Anti-fascist protesters take deals in California Capitol clash with white nationalists
Three years after white nationalists and anti-fascists spilled blood in a violent brawl on the grounds of the state Capitol, the case ended in Sacramento on Thursday with misdemeanor plea deals for the three protesters arrested in the clash.
Berkeley teacher and activist Yvonne Felarca; student Porfirio Paz and Michael Williams, who provided security for counter-demonstrators protesting the June 2016 rally of Golden State Skinheads and Traditionalist Worker Party members at the Capitol, each pleaded no contest to single counts of misdemeanor unlawful assembly.
The pleas before Sacramento Superior Court Judge Richard Sueyoshi avoided a certain trial for the trio – the case was assigned earlier Thursday to Sueyoshi’s courtroom for trial on felony assault charges.
With the pleas, Felarca, Paz and Williams must each perform 90 hours of community service and will get three years of informal probation.
Sueyoshi also barred them from protesting for the duration of their community service.
“It’s a just resolution for everyone because it prevents a trial from happening which often increases tensions on both sides,” Mark Reichel, Paz’s attorney, said Thursday. “This is a very simple misdemeanor which will go off their records in 18 months.”
In a prepared statement, Sacramento County Chief Deputy District Attorney Steve Grippi called the plea deal a “fair and just resolution.”
“The Sacramento District Attorney’s Office has great respect for the First Amendment and in the rights of citizens to exercise that freedom. However, when orchestrated acts of violence take place in our county, whether in the name of free speech or in an effort to prevent it, our obligation is to hold those individuals accountable,” Grippi said. “This plea agreement is a fair and just resolution under the circumstances of this case.”

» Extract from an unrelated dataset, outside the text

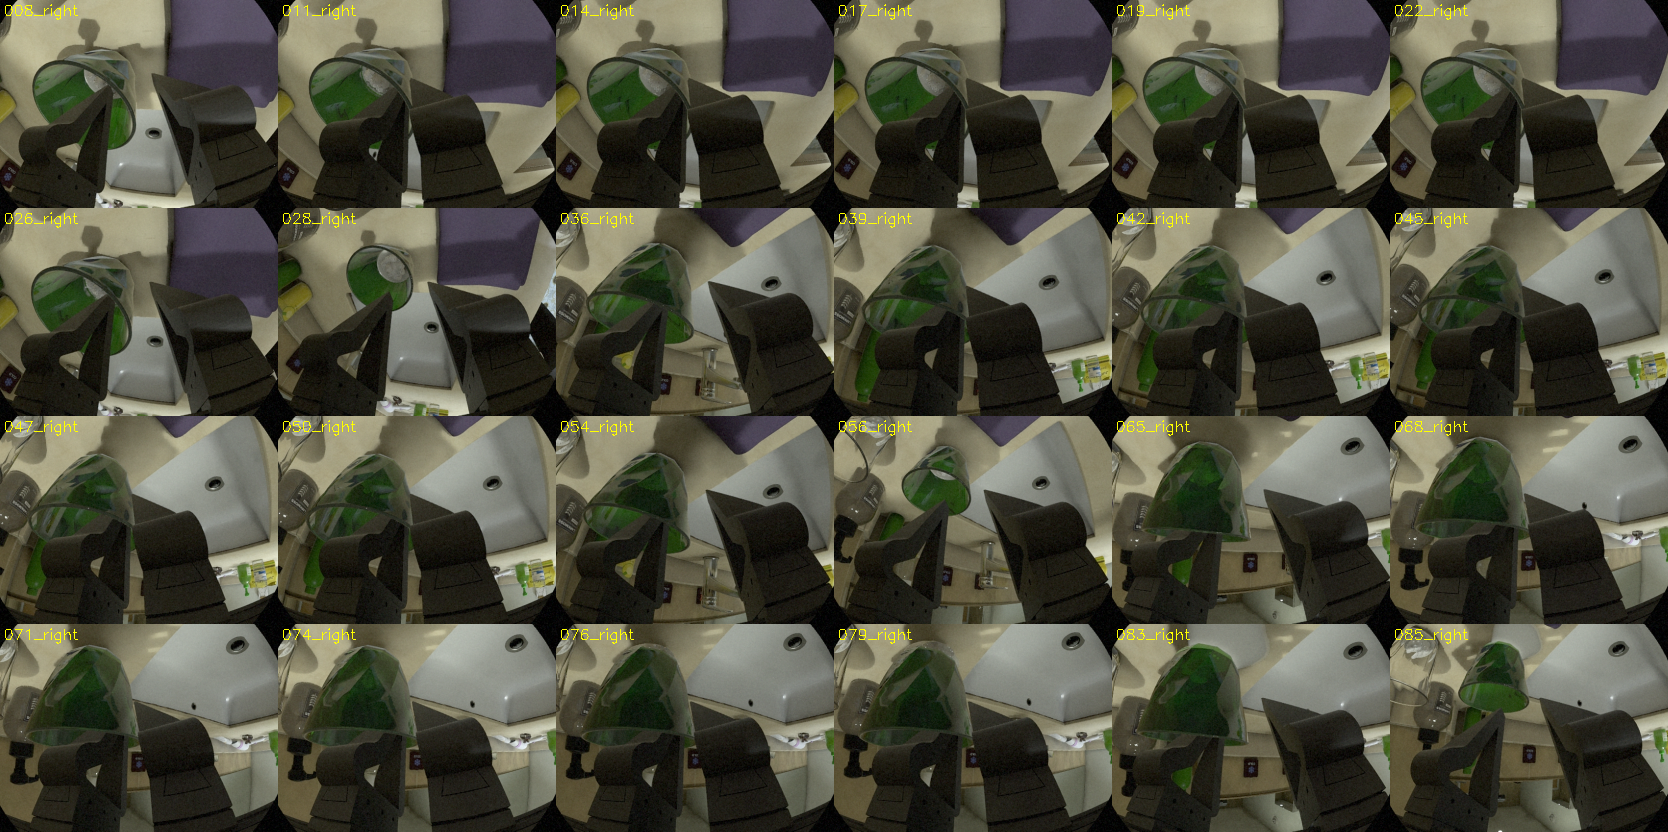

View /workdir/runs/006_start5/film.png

The plea agreement resolved a case that began when protesters faced off with the white supremacists at the nationalist rally. The protests quickly devolved into rock-throwing, knife-wielding chaos. At least 10 people were wounded in the bloody brawl, many of whom were stabbed.
California Highway Patrol, the agency that patrols the Capitol, faced heavy criticism for its perceived lack of response to the violence that overtook the grounds.
Few were charged in the battle despite the bloodshed and the yearlong CHP investigation in its aftermath. Assault charges for the trio were reduced to a misdemeanor earlier this year.
The lone white supremacist charged in the riots, William Scott Planer, was sentenced in July to time served on felony assault charges connected to the fighting. Planer in 2017 was extradited to California from Colorado, where he had been held on charges of vandalizing a synagogue in Colorado Springs.
A Sacramento jury in February deadlocked 8-4 to convict Planer at trial on the assault charge. Planer remained in custody as Sacramento prosecutors decided whether to retry the case before he agreed in April to plead no contest to the assault charge.
Meantime, Felarca, Williams and their attorneys denounced the case against them as a sham from the outset, accusing local law enforcement and prosecutors of providing cover for white supremacists while targeting counter-protesters.
“They came with knives. People almost died,” Felarca said of the nationalist groups at the Sacramento rally after an August appearance in Sacramento Superior Court. Felarca was one of those hurt in the riot. She needed 24 stitches to close head and arm wounds, attorneys said.
At that same August appearance was Gerald O’Bannon, a photographer who was attacked while documenting the protest. O’Bannon, who was stabbed, showed a reporter the scar from a deep puncture wound that he said came from the end of an attacker’s flag pole, a knife affixed to its tip.
O’Bannon needed surgery to repair the stab wound. No one was charged in his attack.
“It’s (a) Sunday, there are hundreds of law enforcement around and they let it go down like a prison melee,” O’Bannon said of authorities’ response to the rioting.
Defense attorneys and county prosecutors continued to negotiate a deal for the counter-protesters, who had become known to their supporters as the “Sacramento 3,” Paz’s defense attorney, Mark Reichel, said Thursday.
“We spent a long period of time working on a resolution,” Reichel said, adding both sides anticipated a difficult case to try. “There is sympathy for standing up to fascist white supremacists. At the end of the day, this is a violent group that believes in genocide against non-whites and these three people went there to oppose it and laid their lives on the line for it.”